The biggest threat I found, however, was also probably one of my favorite elements in the game. That was the climbing, jumping and what can only be described as hardcore parkour that is needed to traverse different areas of the various locations on the island. Sliding off a ledge that I had just jumped to and falling to my death was easily the way I died the most. It was at times a really fun rollercoaster of a game mechanic and at the same time one of the most frustrating parts of the game. Luckily the autosave feature never had me too far behind when restarting.

Now to the story. I admit that in the first 2-3 hours, after visiting a handful of locations and finding various letters and notes, I was still really confused as to what had happened on the island and what my role was in it. I am traditionally very bad at reading in-game literature but I was pleasantly surprised with how much I would come to enjoy putting it all together.

The further I went into the game the more and more I returned to my stash of notes, compared the dates and the author and started to piece together a narrative of the horrors that had occurred on the island prior to my arrival. It definitely became the most exciting part of the game and I am genuinely looking forward to finding all the letters and delving further into the story. I think I missed a few buildings early on so I will probably return to those before proceeding in the direction the map wants me to go. I must have all the stories first!

Gore played a very vital part in showing me what a horrible ordeal the residents of the island had endured. There are quite literally some very visceral horror scenes that I discovered in almost every new location and often in between.
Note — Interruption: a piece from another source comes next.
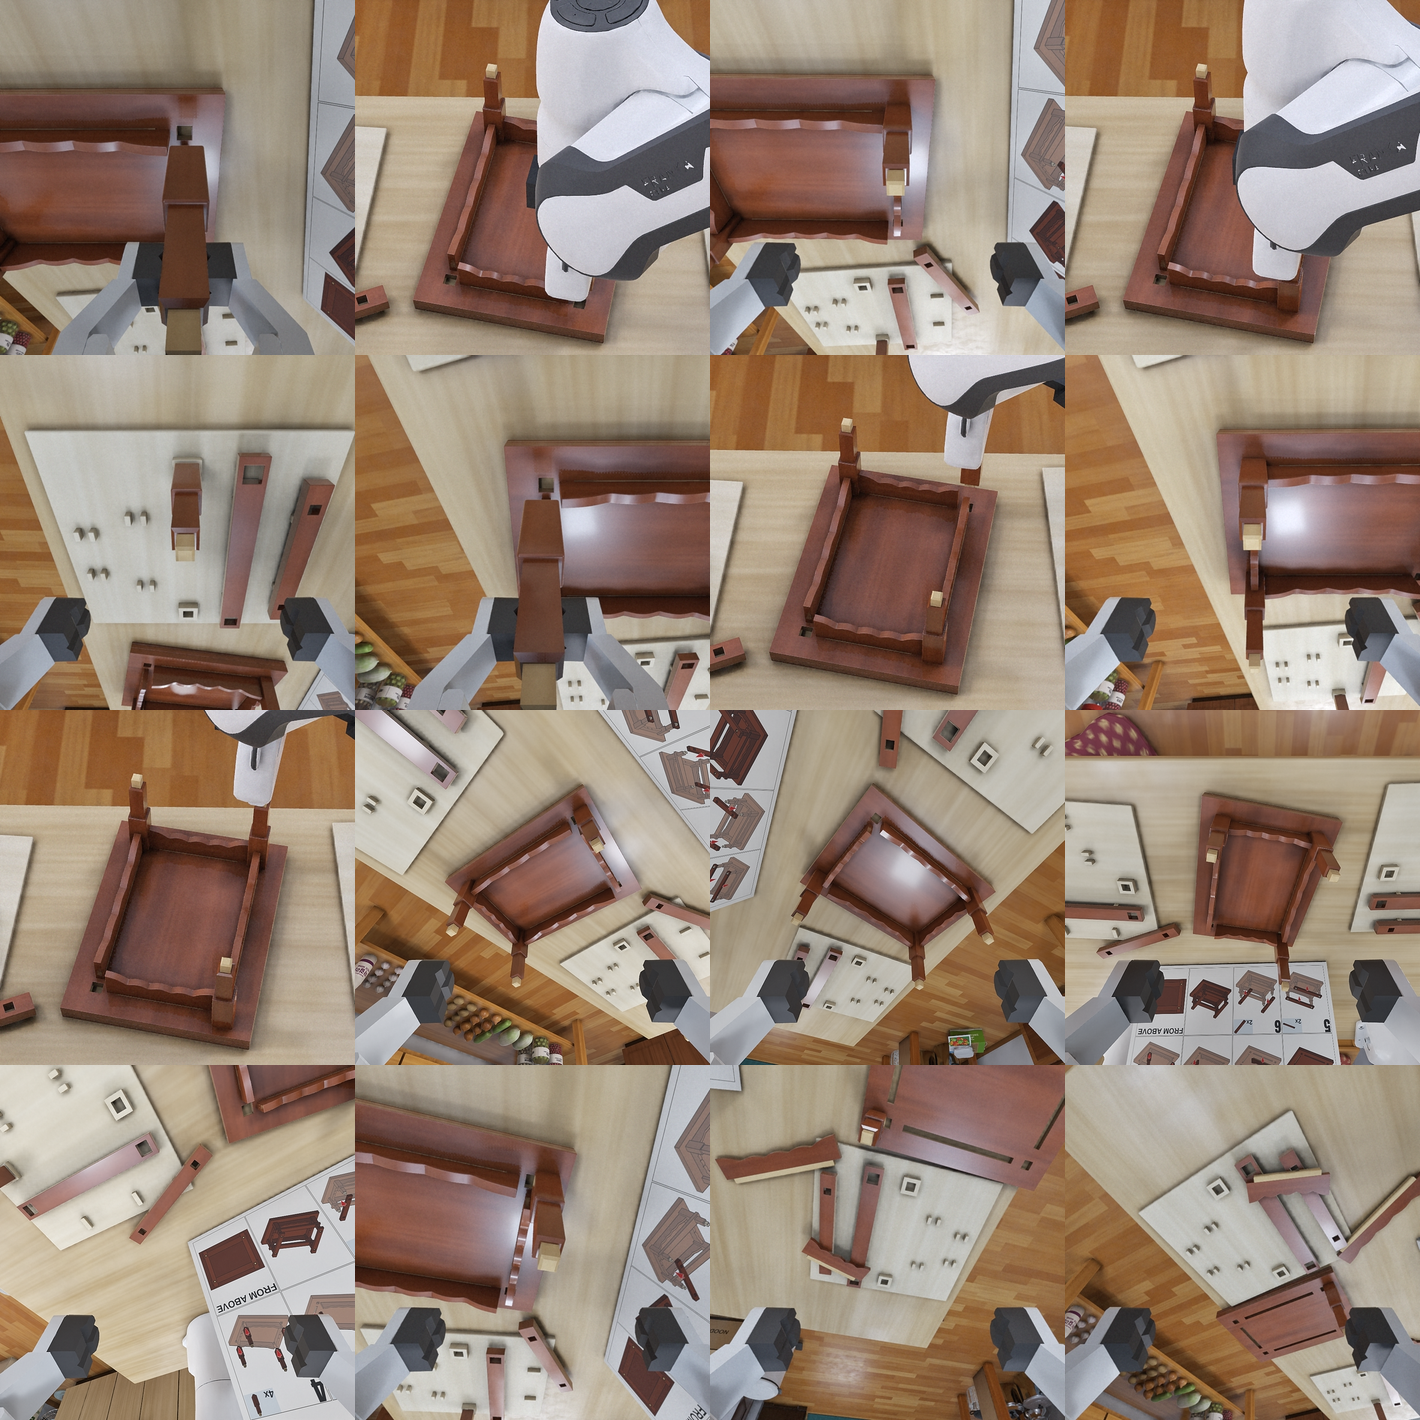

In saying that, there didn’t seem to be any “jump scare” encounters which suited me fine and just seeing the aftermath of the recent events was enough to keep me both horrified and engaged in the mystery.

For me, Die Young has a real shot at being a surprise hit in the genre. I had never heard of the game before receiving the opportunity to review it and I think it is a really fleshed out experience. Although confusing to begin with, I was rewarded after a couple of hours with some really intriguing story and a mystery that has me hooked. I will definitely be returning to the island to find out what else it has in store for me and to find out why I was sleeping in the bottom of a well. I hope my friends are alright. Something tells me that is wishful thinking.

This review utilised a PS4 key provided by the publisher. Die Young is available now on Steam and PlayStation stores.